In its recent judgment in Wightman and others v Secretary of State for Exiting the European Union  CSIH 62, the Court of Session has referred to the Court of Justice of the European Union (CJEU) the question of whether the UK can unilaterally revoke its notification of its intention to leave the EU Article 50 of the Treaty on European Union (TEU).
The petition was initially lodged on 19 December 2017 by a cross-party group of elected representatives including MPs, MEPs and MSPs. The petitioners sought a ruling from the CJEU to determine the question whether the Article 50(2) notification can be revoked unilaterally by the UK, without approval from the other EU member states, in advance of the expiry of the two year notice period.
Along with the existing options of either exiting the EU with or without an agreement, the petitioners in particular sought confirmation on whether there is a valid third option of revoking the notice with the effect of remaining in the EU. The petitioners argue that a definitive ruling on revocability is therefore necessary to enable them to make informed choices based on the options legally available.
By interlocutor in the Outer House of the Court of Session dated 8 June 2018 (see Wightman and others v Secretary of State for Exiting the European Union  CSOH 61), the Lord Ordinary declined to make a reference to the CJEU and refused the petition on the following three grounds:
- the issue is hypothetical as the UK Government had stated that it does not intend to revoke the notification;
- the subject matter encroached on Parliamentary sovereignty and was beyond the court’s jurisdiction; and
- the court was not persuaded that the conditions for a reference to the CJEU had been met as the facts were not ascertainable and the issue was hypothetical.
The petitioners appealed the decision of the Outer House to the Inner House, by way of reclaiming motion.
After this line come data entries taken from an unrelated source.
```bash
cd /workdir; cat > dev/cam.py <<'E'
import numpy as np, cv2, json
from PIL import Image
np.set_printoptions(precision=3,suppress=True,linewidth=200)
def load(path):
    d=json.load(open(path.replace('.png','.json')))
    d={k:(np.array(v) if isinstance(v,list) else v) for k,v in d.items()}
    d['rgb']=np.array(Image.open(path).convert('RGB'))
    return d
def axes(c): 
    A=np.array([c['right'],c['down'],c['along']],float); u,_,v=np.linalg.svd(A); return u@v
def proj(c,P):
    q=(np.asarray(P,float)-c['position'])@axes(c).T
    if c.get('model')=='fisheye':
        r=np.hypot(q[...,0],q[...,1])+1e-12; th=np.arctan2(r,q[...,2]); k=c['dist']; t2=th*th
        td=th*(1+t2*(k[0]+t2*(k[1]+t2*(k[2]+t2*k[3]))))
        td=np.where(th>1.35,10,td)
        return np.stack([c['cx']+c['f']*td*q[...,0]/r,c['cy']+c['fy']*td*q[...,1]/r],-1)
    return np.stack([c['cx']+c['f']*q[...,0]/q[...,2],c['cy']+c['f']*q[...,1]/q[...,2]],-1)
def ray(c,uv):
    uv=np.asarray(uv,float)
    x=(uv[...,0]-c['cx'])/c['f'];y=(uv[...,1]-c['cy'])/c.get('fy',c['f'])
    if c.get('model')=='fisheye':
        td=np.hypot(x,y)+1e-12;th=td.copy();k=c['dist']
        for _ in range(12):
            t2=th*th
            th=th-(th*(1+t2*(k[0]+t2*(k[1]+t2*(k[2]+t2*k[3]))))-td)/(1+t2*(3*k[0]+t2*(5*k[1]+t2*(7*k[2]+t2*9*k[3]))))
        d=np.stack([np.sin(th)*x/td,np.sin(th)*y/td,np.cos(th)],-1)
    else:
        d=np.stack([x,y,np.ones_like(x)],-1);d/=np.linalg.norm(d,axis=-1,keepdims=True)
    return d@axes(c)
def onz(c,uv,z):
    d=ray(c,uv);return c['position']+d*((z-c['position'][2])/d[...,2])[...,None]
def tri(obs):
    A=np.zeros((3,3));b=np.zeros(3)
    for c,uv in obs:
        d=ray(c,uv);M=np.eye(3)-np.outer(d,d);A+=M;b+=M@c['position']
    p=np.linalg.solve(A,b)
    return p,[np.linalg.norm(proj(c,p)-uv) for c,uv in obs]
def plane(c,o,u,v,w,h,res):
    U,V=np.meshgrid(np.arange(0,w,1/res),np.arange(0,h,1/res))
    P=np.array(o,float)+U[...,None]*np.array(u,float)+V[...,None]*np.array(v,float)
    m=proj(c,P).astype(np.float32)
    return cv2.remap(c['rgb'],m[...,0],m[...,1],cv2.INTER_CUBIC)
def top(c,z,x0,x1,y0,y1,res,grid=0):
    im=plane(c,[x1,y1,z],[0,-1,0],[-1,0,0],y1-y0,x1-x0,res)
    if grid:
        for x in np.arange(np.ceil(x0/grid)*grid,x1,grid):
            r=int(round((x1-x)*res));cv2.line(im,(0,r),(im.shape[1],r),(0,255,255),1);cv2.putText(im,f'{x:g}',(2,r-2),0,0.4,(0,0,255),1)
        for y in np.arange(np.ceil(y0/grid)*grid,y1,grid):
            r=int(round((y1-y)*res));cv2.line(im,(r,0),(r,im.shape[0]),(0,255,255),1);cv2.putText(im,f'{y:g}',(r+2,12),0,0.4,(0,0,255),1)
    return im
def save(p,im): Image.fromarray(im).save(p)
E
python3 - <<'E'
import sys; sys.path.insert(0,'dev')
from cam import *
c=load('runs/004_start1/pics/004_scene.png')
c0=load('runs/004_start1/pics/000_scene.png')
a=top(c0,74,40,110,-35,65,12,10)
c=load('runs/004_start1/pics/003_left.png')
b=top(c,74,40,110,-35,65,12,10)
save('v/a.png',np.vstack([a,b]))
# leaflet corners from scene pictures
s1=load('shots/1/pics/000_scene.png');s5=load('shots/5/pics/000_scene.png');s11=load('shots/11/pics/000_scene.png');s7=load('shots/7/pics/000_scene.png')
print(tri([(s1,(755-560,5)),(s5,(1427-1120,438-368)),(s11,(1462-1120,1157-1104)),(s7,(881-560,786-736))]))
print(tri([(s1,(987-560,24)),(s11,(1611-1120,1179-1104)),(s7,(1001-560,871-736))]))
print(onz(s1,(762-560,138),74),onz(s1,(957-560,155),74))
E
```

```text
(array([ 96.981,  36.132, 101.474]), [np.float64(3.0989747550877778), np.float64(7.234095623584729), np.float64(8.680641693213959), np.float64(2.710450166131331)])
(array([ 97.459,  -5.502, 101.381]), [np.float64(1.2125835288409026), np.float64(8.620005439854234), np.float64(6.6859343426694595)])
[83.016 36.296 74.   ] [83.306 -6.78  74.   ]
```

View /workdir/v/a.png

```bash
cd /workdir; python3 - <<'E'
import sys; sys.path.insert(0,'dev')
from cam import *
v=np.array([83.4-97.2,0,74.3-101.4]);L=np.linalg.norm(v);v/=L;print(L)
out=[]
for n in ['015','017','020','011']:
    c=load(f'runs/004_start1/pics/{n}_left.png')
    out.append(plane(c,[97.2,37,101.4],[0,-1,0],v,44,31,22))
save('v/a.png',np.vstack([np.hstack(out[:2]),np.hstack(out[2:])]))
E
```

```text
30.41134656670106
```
In the meantime, the EU (Withdrawal) Act 2018 received royal assent on 26 June 2018. Under Section 13 of that Act, MPs will be asked to approve the withdrawal agreement negotiated by the government, as well as the broad outlines of any future trade deal with the EU. At present, if MPs withhold approval the effect will be for the UK to leave the EU without any deal. If the Article 50 notification is capable of revocation, then MPs may have the third option of remaining in the EU.
On 21 September 2018, the Inner House of the Court of Session allowed the reclaiming motion and agreed to the petitioners’ request to make a reference to the CJEU under Article 267 of the Treaty on the Functioning of the EU, deeming it “necessary”.
In reaching its decision, the Inner House stated as follows:
- In the face of section 13 of the European Union (Withdrawal) Act 2018, it was neither academic nor premature to ask whether it is legally competent to revoke the notification.
- The issue of revocability is uncertain in that it is the subject of a dispute, as demonstrated by the present litigation.
- The answer will have the effect of clarifying the options open to MPs when casting their (now inevitable) vote on whether or not to approve the withdrawal agreement. MPs therefore have an interest in seeing the matter resolved.
The Inner House has referred the following question to the CJEU with a request for an expedited procedure given the urgency of the issue:
“Where, in accordance with Article 50 of the TEU, a Member State has notified the European Council of its intention to withdraw from the European Union, does EU law permit that notice to be revoked unilaterally by the notifying Member State; and, if so, subject to what conditions and with what effect relative to the Member State remaining within the EU.”
Given the current political climate, in our view it would take a lot for MPs to instruct the government to revoke the Article 50 notification (and there is the interesting issue of how to give legal effect to that instruction). However, it must be correct that MPs know whether or not that option is available to them when voting on the withdrawal agreement and future framework.
At this point we can say two things with certainty – the CJEU will need to be quick with its determination (something which it has acknowledged by applying the expedited procedure with a possible hearing on 27 November this year), and whatever determination it makes is sure to be controversial.